Bottom line: Baidu’s bitcoin advertising ban represents a more proactive stance that major Chinese firms are starting to take towards controversial business, as they seek to boost their images and avoid scandals.
Online search giant Baidu (Nasdaq: BIDU) rippled through the headlines last week with the relatively small news that it would no longer take advertising business from services that hosted trading in bitcoin and other virtual currencies. While seemingly minor on the surface, the move had larger significance due to the controversial nature of virtual currencies and Baidu’s decision to take action without government prodding or the threat of a scandal.
Such proactive moves are the norm among major western corporations, which realize that allowing controversial actions to take place in their businesses could harm consumers and ultimately their reputation. Such actions are hardly a product of selflessness, but rather comes from a desire to earn public trust, which ultimately helps business.
By comparison, major Chinese companies often seem more interested in making as much money as possible, and seldom try to avoid practices that could harm their reputations and ultimately their business. Instead, Chinese companies mostly take action only when confronted with a crisis, a practice that may be slowly changing as they start to mature and realize the importance of being responsible corporate citizens.
Baidu’s ban on advertising by virtual currency traders on its sites reflects this emerging trend, sending a message that it believes such services are dangerous for consumers and it won’t help to promote them.

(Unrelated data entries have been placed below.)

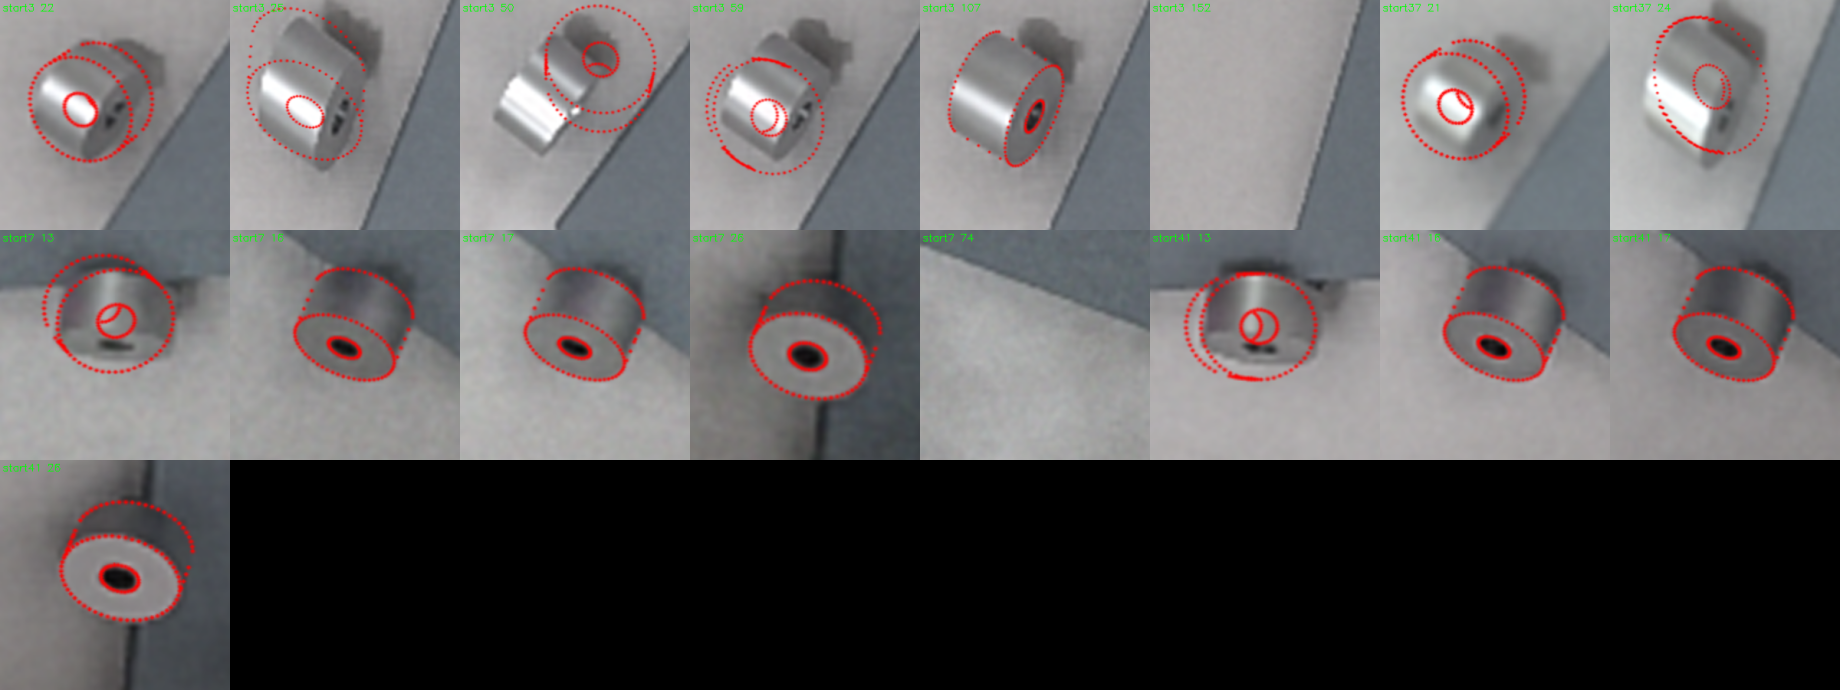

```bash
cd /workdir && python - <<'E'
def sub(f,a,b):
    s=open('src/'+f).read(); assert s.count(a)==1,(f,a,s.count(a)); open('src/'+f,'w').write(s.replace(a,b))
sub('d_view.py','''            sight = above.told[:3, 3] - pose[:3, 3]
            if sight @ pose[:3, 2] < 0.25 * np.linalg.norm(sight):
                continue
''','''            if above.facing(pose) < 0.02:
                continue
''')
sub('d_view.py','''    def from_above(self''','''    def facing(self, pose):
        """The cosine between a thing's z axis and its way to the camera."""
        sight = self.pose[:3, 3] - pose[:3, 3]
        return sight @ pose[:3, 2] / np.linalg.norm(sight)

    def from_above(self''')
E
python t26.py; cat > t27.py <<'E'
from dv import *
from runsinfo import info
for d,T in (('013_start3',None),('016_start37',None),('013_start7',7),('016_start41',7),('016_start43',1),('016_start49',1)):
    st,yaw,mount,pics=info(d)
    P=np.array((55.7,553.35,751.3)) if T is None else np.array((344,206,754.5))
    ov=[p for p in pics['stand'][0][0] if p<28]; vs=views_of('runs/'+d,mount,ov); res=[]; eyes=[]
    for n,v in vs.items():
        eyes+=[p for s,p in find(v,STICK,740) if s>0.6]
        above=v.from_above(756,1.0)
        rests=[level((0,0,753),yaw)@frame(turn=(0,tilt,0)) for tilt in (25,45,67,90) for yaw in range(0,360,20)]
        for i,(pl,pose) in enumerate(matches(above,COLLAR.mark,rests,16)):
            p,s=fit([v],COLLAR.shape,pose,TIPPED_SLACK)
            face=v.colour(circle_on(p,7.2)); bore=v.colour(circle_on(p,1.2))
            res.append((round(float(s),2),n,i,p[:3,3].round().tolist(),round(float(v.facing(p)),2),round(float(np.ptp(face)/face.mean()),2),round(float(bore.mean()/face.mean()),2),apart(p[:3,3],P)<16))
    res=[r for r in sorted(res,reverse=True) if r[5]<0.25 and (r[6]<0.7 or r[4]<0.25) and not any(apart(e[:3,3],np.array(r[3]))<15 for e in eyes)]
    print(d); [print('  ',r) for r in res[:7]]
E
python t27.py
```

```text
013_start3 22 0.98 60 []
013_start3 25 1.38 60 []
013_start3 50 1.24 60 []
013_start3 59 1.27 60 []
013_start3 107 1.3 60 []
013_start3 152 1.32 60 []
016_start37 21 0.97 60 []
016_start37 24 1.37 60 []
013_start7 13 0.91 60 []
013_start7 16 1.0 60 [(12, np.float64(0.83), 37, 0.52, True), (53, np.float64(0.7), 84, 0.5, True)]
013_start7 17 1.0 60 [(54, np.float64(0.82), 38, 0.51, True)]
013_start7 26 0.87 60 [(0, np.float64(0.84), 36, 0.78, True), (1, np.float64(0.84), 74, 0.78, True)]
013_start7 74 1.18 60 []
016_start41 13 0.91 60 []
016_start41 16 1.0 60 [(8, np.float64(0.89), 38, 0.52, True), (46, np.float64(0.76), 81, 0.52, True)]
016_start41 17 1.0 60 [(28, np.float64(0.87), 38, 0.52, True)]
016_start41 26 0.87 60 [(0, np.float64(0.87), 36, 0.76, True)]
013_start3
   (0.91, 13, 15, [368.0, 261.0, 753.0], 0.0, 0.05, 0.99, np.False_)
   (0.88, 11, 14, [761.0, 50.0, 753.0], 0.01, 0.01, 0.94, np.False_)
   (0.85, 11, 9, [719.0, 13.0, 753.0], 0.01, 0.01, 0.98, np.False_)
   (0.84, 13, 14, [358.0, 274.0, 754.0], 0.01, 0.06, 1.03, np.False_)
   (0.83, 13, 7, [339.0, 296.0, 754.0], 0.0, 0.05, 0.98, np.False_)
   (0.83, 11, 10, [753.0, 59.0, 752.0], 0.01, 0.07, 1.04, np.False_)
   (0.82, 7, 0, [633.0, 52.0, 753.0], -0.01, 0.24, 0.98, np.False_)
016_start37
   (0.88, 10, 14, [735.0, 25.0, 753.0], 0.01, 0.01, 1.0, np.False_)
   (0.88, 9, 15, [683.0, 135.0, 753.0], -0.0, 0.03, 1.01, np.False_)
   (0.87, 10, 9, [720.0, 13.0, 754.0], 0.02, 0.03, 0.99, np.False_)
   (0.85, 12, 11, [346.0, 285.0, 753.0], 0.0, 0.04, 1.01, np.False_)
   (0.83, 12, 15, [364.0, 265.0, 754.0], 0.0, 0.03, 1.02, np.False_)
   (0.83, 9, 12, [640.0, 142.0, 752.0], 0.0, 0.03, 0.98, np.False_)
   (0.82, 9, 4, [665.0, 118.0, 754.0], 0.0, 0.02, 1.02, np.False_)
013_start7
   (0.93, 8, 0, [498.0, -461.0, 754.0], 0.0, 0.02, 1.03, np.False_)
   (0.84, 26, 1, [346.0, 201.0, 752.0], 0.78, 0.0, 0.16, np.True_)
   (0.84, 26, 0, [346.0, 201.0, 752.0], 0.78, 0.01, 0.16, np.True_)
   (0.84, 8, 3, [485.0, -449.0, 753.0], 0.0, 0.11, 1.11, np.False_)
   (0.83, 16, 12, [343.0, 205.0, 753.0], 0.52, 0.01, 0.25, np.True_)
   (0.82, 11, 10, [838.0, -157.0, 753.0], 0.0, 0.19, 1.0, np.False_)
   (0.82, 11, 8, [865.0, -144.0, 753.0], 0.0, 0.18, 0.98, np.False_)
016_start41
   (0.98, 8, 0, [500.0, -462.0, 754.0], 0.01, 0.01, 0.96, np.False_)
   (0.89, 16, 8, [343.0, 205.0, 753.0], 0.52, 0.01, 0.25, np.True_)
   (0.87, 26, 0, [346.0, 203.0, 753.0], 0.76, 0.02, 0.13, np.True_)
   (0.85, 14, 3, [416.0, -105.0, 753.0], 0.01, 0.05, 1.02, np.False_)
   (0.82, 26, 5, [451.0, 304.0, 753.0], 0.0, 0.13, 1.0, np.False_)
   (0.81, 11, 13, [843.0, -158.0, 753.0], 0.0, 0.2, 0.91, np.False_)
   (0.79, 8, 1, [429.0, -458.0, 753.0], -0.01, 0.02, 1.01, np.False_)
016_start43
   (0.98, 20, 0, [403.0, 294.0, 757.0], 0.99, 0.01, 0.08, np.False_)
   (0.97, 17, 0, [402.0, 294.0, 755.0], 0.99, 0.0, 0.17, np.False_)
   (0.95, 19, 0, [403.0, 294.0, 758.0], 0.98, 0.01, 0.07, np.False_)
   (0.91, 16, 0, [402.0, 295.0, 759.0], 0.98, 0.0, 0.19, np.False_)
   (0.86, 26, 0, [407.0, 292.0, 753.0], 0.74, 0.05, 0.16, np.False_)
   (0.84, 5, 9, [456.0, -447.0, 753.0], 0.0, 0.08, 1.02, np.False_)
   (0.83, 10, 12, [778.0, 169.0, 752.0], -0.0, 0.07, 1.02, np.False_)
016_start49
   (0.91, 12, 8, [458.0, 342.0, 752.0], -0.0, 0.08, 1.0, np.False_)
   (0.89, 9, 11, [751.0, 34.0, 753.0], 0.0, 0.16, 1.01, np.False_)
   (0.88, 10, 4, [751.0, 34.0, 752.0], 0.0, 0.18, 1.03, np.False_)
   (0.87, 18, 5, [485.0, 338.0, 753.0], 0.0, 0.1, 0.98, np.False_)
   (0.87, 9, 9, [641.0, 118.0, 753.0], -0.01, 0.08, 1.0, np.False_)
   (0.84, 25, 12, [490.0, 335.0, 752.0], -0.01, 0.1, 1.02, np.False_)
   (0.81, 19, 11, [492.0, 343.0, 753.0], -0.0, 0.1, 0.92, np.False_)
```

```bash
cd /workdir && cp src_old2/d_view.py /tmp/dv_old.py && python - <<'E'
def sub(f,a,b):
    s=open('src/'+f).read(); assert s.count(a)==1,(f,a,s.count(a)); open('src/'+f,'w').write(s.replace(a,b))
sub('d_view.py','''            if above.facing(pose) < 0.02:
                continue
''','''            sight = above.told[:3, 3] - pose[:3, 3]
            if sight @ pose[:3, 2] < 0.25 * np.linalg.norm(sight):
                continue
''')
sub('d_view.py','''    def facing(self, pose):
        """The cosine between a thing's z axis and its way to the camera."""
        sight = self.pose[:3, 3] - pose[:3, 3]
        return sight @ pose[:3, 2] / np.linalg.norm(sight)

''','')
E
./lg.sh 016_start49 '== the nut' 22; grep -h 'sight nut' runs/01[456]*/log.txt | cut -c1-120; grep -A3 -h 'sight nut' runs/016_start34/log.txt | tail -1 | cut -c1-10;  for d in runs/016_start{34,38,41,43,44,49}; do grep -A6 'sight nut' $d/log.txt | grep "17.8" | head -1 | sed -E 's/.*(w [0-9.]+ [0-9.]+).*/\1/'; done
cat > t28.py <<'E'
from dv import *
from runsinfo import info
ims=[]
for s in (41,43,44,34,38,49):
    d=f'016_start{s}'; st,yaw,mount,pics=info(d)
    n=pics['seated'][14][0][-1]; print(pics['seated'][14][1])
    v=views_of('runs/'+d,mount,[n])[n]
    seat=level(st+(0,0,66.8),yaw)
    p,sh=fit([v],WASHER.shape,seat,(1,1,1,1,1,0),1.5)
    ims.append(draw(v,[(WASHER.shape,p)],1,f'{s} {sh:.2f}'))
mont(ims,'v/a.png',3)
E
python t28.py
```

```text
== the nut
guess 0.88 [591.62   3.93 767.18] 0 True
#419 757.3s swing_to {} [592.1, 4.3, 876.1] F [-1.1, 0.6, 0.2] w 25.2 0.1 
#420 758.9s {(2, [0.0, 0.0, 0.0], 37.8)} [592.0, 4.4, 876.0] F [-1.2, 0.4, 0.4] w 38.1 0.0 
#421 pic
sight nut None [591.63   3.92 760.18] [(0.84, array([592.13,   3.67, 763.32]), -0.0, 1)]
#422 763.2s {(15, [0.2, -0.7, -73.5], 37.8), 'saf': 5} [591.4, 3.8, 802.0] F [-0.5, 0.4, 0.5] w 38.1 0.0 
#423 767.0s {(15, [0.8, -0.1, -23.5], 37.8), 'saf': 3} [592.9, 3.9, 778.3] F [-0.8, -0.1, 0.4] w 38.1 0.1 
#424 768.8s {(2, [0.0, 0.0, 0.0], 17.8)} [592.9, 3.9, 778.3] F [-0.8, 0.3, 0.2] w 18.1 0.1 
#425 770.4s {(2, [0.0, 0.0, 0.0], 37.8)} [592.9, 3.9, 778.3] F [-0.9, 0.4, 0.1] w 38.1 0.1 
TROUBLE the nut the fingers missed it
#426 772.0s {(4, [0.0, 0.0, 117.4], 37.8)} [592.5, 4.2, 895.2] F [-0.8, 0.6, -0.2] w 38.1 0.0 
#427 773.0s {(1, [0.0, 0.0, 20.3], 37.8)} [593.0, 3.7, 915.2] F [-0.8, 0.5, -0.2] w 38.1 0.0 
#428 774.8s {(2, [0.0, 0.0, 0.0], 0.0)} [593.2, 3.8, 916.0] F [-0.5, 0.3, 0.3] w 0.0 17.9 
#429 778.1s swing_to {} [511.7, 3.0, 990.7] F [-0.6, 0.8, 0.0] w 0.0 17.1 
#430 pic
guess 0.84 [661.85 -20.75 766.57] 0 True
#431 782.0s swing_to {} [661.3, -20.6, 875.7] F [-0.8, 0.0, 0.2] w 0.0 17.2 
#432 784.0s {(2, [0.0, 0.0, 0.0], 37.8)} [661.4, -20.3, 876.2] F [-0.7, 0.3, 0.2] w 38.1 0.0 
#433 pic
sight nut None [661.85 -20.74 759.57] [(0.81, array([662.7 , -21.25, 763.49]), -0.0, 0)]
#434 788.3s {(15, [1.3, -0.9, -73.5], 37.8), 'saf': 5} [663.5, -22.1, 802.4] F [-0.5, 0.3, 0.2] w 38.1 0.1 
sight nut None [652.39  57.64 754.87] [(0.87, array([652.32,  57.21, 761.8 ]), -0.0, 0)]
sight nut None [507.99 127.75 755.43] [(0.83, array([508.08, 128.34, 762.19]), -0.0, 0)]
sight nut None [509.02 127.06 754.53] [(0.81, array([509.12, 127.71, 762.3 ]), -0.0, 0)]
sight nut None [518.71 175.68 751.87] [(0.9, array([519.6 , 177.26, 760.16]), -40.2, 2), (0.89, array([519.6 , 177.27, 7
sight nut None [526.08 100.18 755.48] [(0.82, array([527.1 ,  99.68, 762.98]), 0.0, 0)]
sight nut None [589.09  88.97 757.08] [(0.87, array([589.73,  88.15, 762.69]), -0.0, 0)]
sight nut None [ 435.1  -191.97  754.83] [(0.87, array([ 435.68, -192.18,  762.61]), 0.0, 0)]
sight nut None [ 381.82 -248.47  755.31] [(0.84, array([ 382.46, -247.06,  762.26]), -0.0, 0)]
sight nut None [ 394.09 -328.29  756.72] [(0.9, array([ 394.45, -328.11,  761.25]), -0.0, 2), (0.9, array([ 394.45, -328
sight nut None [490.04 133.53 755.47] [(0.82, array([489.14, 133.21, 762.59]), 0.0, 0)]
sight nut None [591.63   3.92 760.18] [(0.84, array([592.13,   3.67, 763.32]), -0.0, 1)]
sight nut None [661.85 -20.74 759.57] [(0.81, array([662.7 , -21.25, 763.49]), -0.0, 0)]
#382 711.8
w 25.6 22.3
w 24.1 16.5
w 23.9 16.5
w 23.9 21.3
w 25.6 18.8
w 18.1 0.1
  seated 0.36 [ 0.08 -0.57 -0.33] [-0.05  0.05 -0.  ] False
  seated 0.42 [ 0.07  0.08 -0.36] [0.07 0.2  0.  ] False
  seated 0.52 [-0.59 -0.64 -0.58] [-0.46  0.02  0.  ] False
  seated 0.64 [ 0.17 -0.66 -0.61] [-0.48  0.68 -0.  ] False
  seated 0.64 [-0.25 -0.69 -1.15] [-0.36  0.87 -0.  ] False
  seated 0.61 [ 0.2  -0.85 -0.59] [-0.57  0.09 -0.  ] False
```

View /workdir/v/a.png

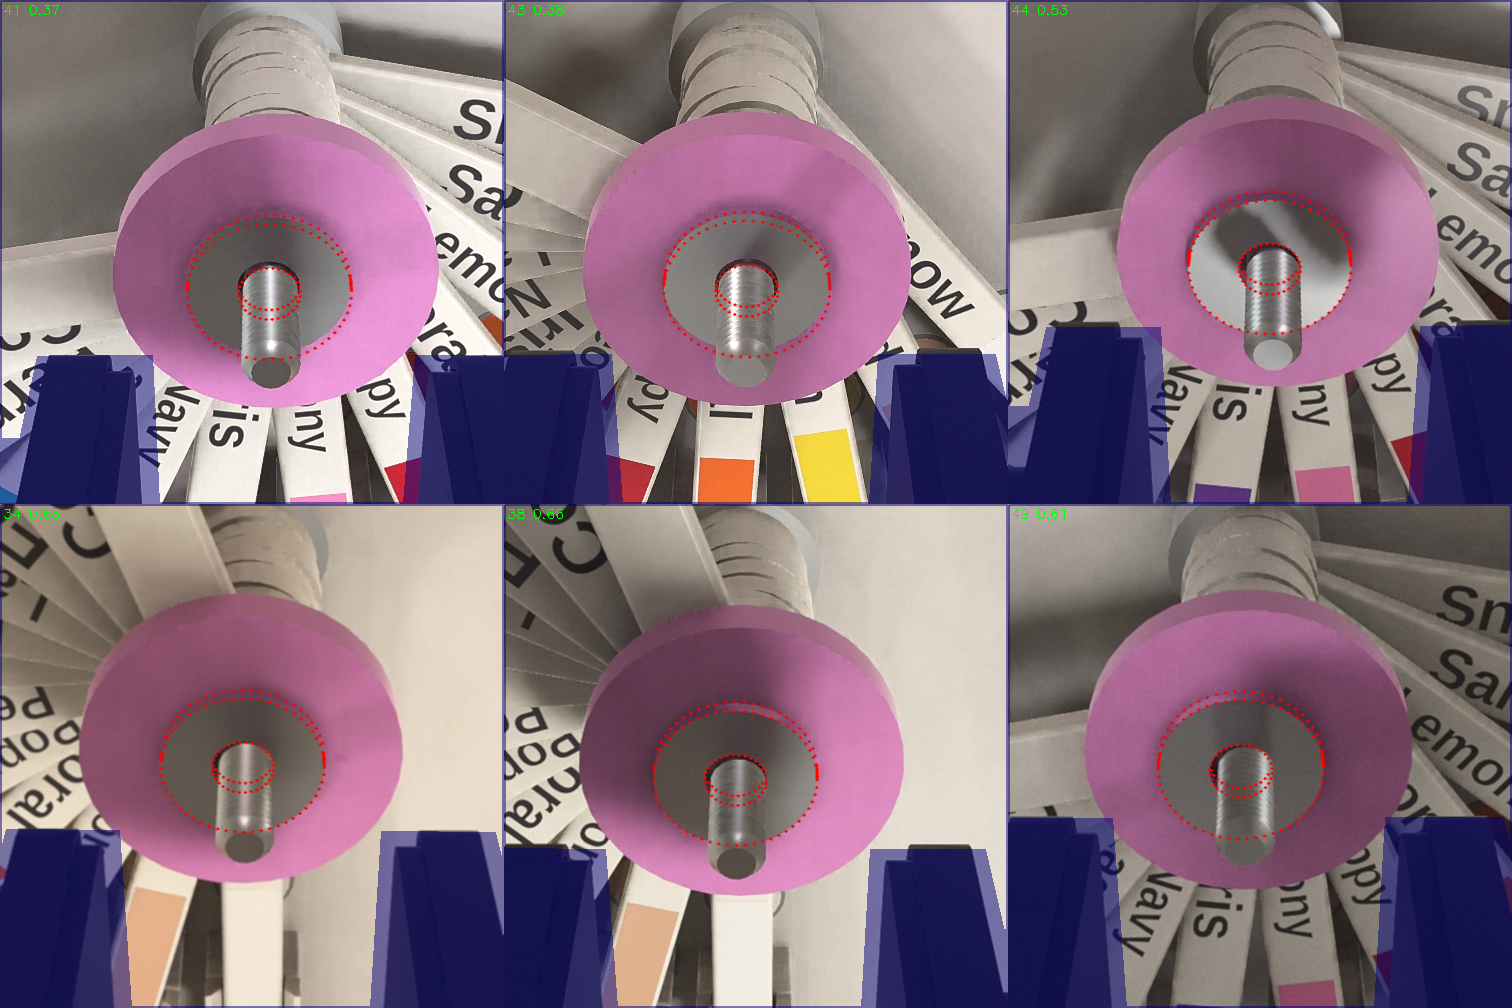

Such services are controversial due to the highly speculative trading they promote, which can result in huge losses to unsophisticated users. Such sites can also be hotbeds of fraud, reflected by past cases of companies that went bankrupt or abruptly closed, piling big losses on their users.
Baidu didn’t make any formal announcement last week, but instead its removal of bitcoin advertisements was revealed by 2 trading services that were told their business would no longer be accepted by the search giant as of last Thursday. (English article; Chinese article)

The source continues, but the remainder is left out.